GOP Vice Presidential nominee Paul Ryan was caught in a rather precarious situation recently. In an interview with ABC12 in Flint Michigan, Ryan is asked about gun laws. Somehow in his mind, gun violence is directly related to the “inner cities”. From Andrew Kaczyinski at Buzz Feed, here’s what he said…
Reporter: Does this country have a gun problem?
Ryan: This country has a crime problem.
Reporter: Not a gun problem?
Ryan: No… if you take a look at the gun laws we have… I don’t even think President Obama is proposing more gun laws. We have good, strong gun laws, and we have to make sure we enforce [them]. We have lots of laws that aren’t being properly enforced. But the best thing to help prevent violent crime in the inner cities is to bring opportunity into the inner cities. Is to help people get out of [poverty] in the inner cities. Is to help teach people good discipline, good character… THAT is Civil Society. That’s what charities and churches and civic groups do to help realize [our] value in one another.
So according to Mr. Ryan, violence is exclusively an “urban” problem. The only places in America that struggle with crime are the inner cities. There is no opportunity to be found in inner cities. All people that live in inner cities lack good discipline and good character. And yet, he wants to accuse the reporter of bias??
In Paul Ryan’s world, if you’re an urban dweller you clearly need help. You’re just not as “civilized” as the people that had the good sense to live in the countryside or in the suburbs. You know the suburbs, right? Where crime never happens to anyone because the people are so well-disciplined and of such good character that nothing ever goes wrong?
Today in the United States, many inner city areas are just as safe as parts of the suburbs, and crime can’t be pigeon-holed into an “all or none” assumption. A 2011 study by the Brookings Institute found that both violent crime and property crime have much more to do with trends in the overall metropolitan area than in a blanket consensus of what is “urban” or “suburban”. And yes, rural communities too have more than their fair share of violent crime offenders, particularly when it relates to guns and the drug trade.

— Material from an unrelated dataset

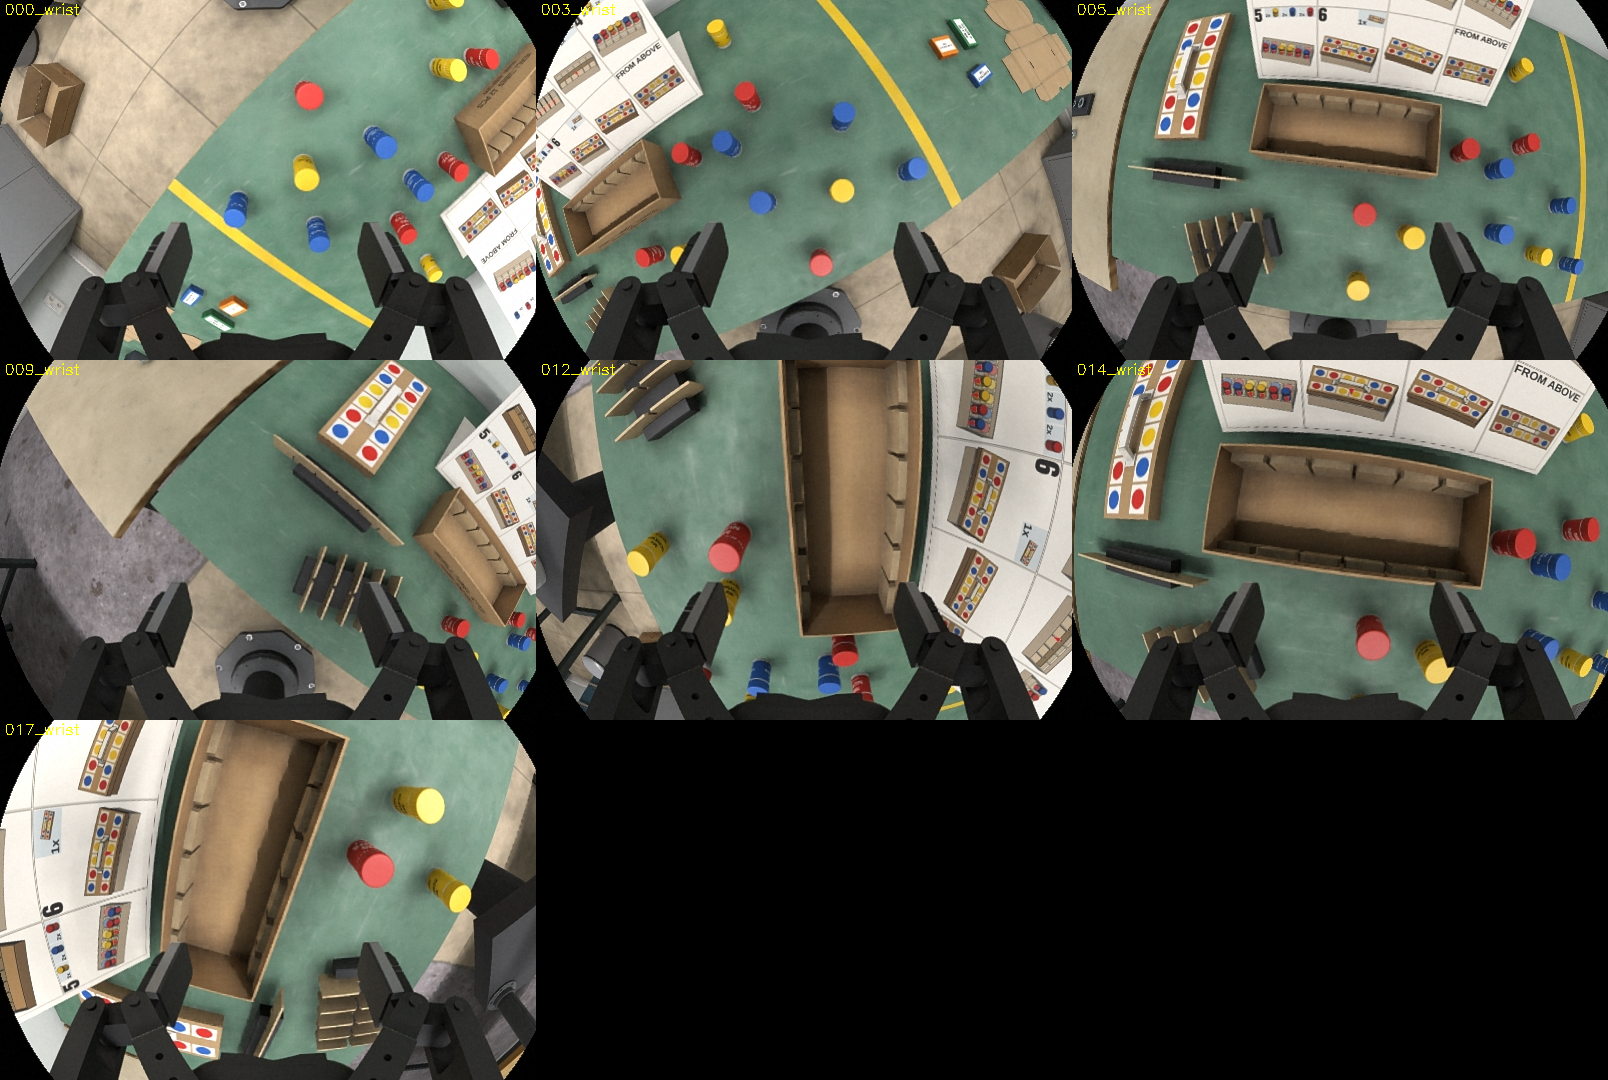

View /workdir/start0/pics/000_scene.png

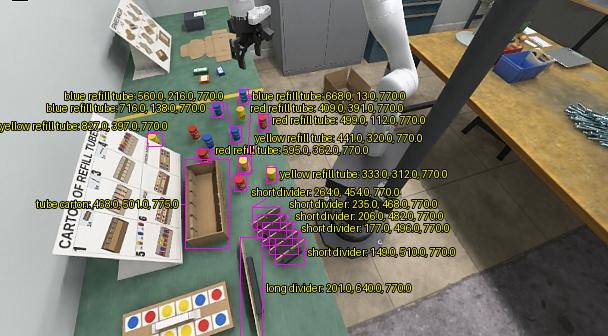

You would think that a sitting United States Congressman would have a better grasp of our rapidly-changing population. Apparently not.
With prejudice like this on full display, it’s no surprise at all that the GOP performs so poorly in most of the country’s urban areas. Even as Census trends clearly show that more Americans are moving to inner cities than any time in the last century, Republicans have made it clear that they are sticking to their “city bashing” strategy.
They do so at their own peril.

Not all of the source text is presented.